In a ruling that could help shape the future of cryptocurrency regulation in the United States, U.S. federal judge Analisa Torres has issued a mixed verdict in the case between the Securities and Exchange Commission (SEC) and the San Francisco-based blockchain company Ripple Labs. The lawsuit, which was closely watched by the crypto industry, centered on whether Ripple’s XRP token constituted an unregistered security offering.
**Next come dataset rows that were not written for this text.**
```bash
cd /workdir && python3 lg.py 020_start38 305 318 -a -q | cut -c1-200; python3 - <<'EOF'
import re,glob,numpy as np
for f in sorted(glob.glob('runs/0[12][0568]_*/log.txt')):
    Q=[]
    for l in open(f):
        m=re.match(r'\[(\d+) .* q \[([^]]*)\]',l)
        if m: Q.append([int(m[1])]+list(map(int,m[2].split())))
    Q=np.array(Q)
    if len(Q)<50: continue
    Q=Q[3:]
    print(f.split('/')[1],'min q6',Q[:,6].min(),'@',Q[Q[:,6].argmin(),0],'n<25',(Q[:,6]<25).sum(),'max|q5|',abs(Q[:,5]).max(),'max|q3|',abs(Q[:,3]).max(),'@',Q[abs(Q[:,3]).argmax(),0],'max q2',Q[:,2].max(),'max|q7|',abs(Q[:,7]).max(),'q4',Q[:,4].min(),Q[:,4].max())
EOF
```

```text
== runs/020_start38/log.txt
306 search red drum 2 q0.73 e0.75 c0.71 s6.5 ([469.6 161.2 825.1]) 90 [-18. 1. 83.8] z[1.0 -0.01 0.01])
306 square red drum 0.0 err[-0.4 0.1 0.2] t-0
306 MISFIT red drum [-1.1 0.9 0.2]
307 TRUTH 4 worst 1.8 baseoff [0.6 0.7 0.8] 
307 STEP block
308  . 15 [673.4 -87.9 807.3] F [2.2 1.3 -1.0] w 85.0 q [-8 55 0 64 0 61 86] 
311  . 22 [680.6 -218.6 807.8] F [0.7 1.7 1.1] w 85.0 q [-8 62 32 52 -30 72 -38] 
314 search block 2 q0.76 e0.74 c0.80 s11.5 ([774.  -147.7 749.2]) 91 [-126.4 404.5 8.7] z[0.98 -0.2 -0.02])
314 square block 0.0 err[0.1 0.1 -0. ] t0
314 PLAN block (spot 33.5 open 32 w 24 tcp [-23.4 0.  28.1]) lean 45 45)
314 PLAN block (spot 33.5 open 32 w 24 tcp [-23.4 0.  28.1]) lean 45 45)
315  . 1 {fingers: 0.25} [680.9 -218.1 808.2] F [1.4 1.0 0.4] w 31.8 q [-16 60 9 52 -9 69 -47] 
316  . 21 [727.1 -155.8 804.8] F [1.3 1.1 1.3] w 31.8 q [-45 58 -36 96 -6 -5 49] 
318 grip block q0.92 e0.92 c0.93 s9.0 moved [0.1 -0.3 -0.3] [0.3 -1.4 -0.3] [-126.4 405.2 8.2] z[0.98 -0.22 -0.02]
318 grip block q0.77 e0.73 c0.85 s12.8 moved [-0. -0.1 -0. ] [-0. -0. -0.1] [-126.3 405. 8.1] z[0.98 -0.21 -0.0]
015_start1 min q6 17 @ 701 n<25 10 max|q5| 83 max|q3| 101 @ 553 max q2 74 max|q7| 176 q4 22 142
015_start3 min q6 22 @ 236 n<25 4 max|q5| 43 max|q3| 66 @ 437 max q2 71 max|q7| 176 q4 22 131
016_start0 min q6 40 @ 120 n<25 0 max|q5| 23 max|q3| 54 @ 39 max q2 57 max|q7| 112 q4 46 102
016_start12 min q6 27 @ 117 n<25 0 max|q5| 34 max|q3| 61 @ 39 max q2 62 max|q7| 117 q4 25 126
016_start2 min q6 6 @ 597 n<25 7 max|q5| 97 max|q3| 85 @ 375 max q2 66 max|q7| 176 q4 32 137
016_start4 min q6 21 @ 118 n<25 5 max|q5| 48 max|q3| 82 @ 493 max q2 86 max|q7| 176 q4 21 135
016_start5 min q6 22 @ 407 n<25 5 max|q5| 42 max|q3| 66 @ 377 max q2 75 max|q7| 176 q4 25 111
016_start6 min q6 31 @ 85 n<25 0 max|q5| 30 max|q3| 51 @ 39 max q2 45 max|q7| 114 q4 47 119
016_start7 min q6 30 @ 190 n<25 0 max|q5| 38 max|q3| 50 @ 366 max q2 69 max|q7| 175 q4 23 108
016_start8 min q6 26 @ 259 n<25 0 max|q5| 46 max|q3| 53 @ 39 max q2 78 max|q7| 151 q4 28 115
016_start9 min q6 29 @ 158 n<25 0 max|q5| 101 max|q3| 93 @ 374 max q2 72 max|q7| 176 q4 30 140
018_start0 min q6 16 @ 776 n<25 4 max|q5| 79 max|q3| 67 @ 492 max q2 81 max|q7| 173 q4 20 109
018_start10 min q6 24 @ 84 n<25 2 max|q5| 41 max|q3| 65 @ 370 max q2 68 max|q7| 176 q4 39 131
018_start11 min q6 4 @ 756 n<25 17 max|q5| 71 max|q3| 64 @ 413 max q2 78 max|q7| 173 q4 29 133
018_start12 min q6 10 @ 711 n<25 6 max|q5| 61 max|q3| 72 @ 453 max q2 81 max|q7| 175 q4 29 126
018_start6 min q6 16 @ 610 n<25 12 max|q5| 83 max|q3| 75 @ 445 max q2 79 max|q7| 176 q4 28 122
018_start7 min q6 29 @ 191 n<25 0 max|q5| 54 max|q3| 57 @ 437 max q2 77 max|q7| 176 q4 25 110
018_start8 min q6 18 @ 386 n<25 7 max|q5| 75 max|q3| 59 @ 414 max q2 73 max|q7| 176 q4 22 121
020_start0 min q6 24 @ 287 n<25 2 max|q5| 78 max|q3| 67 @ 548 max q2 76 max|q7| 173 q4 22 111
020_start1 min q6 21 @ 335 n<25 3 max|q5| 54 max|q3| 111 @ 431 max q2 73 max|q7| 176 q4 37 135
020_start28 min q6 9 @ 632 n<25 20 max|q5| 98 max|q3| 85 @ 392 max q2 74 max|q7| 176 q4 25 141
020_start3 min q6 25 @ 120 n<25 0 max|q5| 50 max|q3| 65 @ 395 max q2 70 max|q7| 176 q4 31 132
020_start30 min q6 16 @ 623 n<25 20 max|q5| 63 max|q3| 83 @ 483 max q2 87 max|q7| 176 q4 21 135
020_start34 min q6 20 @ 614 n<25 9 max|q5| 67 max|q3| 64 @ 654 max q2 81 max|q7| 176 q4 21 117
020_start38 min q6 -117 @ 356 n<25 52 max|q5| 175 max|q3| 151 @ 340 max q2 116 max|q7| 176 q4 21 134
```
The court ruled that while Ripple’s institutional sale of XRP was indeed an unregistered securities offering, the sale of the token on exchanges did not. The decision — which comes after a three-year legal battle — could set a precedent for future token classification cases and currently has the crypto market responding.
Long ago
The SEC initially filed a lawsuit against Ripple Labs in December 2020 alleging that the company raised $1.4 billion through an unregistered securities offering. The court granted part of the SEC’s motion related to $728 million in institutional sales.
In its ruling, the court stated that “reasonable investors…in the position of institutional buyers would have bought XRP expecting to reap profits from Ripple’s efforts.” However, the court also ruled that “XRP, as a digital token, is not in itself a ‘contract, transaction[,] or scheme’” that embodies the requirements of an investment contract according to the Howey test.
“After considering the economic reality of the programmatic sale, the court concludes that the undisputed record does not constitute the third Howey prong,” the legal filing said. “While the institutional buyers reasonably expected Ripple to use the capital it received from its sales to improve the XRP ecosystem and thereby increase the price of XRP […]Programmatic Buyers could not reasonably expect the same.”
The court decision also addressed Ripple’s “essential ingredient” defense, in which the company argued that a physical contract must exist to be considered an investment contract. The court ruled against this defense, stating that in every instance where Ripple offered or sold XRP as an investment contract, a contract did indeed exist.
The ruling also covered the roles of Ripple co-founder Chris Larsen and CEO Brad Garlinghouse. The judge concluded that “On the basis of the disputed facts on file, […] a reasonable juror could determine that Larsen and Garlinghouse were unaware of or recklessly ignored Ripple’s Section 5 violations.”
In response to the ruling, Garlinghouse tweeted, “We were on the right side of the law and will be on the right side of history.”
How Hinman’s emails played a role
The case also brought attention to the so-called Hinman documents, internal SEC drafts and emails related to former director William Hinman’s speech from more than four years ago. These documents, which Ripple’s defense team gained access to after they were publicly released, suggested that the regulator may be picking which projects to target.
The ruling comes at a time when the SEC has become increasingly active in its enforcement actions against various cryptocurrency projects. However, the decision in the Ripple case may signal a shift in how the SEC approaches the classification and regulation of digital tokens and how judicial authorities are considering similar cases involving Web3 organizations.
The news has caused the crypto market to bounce back, with the XRP token rising to $0.6993 and ETH rising to $1,988, pushing the tokens up 48.61 percent and 5.21 percent respectively as of this writing. percent increased.